After a perfect rendition of "Hello, Little Girl" (original choreography included), Robert Westenberg reminisced about the evolution of his anatomically correct Wolf costume, and how it took Ann Hould-Ward several attempts before settling on a version that didn't completely distract the audience into oblivion. Danielle Ferland added that as a young innocent, the Wolf's costume provided her a unique education while simultaneously scarring her for life.
At this point, the audience was in such a state of unbridled ecstasy, we almost (I said ALMOST) forgot that we had now gone almost an hour without any trace of the main attraction...the First Lady of the American Musical Theatre...the witch from next-door...Bernadette Peters! Then finally, after what felt like an eternal 20-minute intermission, out she came, greeted by a frenzied standing ovation. (I seriously died. Twice.)
Now, can someone please tell me why Bernadette Peters still appears to be in her mid-to-late 30's? It was cute about 25 years ago. Then around the early 2000's it was just really impressive. Now it's just bizarre. I mean, she looks incredible! I'm pretty sure she eats babies, but, like, can someone tell me what kind? I must have the recipe. Anyway, I digress...
Bernadette spoke of her introduction to the show and how she eventually came to accept the role. And in one of the many highlight moments of the reunion, sandwiched between Sondheim and Lapine, under a giant mop of glorious red curly perfection and with a bit of persuasion from our trusty Mo Rocca, Bernadette pulled from behind her chair a pointy plastic nose which she then applied to her porcelain-like face and proceeded to deliver a flawless a cappella rendition of "The Witch's Rap". (AAAAAAAAHHHHHHHHH!!!!!!!!!!!!!!!! Dead.)
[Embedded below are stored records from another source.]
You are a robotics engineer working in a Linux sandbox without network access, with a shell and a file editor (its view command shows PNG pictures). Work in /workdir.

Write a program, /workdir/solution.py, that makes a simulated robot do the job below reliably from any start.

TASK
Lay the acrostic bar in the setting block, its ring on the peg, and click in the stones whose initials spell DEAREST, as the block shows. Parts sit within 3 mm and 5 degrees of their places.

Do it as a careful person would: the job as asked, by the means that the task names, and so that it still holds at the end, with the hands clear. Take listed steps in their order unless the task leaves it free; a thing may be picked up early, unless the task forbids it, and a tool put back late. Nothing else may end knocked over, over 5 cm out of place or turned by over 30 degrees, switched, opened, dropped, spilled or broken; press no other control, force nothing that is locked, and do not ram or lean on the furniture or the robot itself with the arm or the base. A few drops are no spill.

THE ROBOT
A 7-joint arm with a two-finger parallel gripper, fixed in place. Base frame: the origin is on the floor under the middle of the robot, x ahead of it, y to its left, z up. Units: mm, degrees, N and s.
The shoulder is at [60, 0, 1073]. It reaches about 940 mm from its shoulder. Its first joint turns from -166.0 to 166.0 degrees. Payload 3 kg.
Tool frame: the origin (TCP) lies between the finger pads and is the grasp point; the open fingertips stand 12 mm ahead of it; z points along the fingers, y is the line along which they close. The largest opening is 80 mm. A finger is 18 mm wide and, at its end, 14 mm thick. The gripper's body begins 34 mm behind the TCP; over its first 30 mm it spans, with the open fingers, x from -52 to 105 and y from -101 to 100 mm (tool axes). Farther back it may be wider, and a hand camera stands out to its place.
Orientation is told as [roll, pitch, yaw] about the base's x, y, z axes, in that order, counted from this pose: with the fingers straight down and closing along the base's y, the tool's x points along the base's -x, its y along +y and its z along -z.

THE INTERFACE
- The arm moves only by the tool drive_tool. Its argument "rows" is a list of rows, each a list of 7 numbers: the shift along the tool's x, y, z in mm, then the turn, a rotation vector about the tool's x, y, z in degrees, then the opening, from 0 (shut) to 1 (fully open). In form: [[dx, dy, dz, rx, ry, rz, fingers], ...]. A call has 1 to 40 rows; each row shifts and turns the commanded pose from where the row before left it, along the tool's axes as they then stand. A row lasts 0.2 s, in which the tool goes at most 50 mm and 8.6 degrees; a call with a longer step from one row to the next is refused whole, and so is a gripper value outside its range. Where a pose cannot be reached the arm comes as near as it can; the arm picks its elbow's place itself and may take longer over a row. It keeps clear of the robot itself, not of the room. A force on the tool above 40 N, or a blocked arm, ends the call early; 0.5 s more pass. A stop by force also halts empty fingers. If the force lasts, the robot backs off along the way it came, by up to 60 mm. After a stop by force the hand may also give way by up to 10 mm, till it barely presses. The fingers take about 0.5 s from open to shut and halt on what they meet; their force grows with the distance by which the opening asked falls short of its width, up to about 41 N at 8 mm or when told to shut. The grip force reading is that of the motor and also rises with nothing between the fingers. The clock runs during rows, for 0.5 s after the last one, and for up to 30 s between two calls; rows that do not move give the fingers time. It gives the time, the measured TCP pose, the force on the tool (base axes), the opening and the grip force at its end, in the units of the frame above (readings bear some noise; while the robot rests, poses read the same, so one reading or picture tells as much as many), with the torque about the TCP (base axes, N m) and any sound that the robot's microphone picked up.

By now, the entire audience was levitating above their seats. Bernadette moved center stage and sang "Stay With Me," which was so magical it could only have been followed by Joanna Gleason's highly anticipated showstopper, "Moments in the Woods". To close the show, the entire cast came together one last time for a full-out performance of "Your Fault/Last Midnight" into "No One is Alone/Finale (Act II)". It was without a doubt every crazy, die-hard ITW psycho-fan's ultimate wish come true.
In summation, I am dead now. Please forward my mail to gay Heaven. Thank you.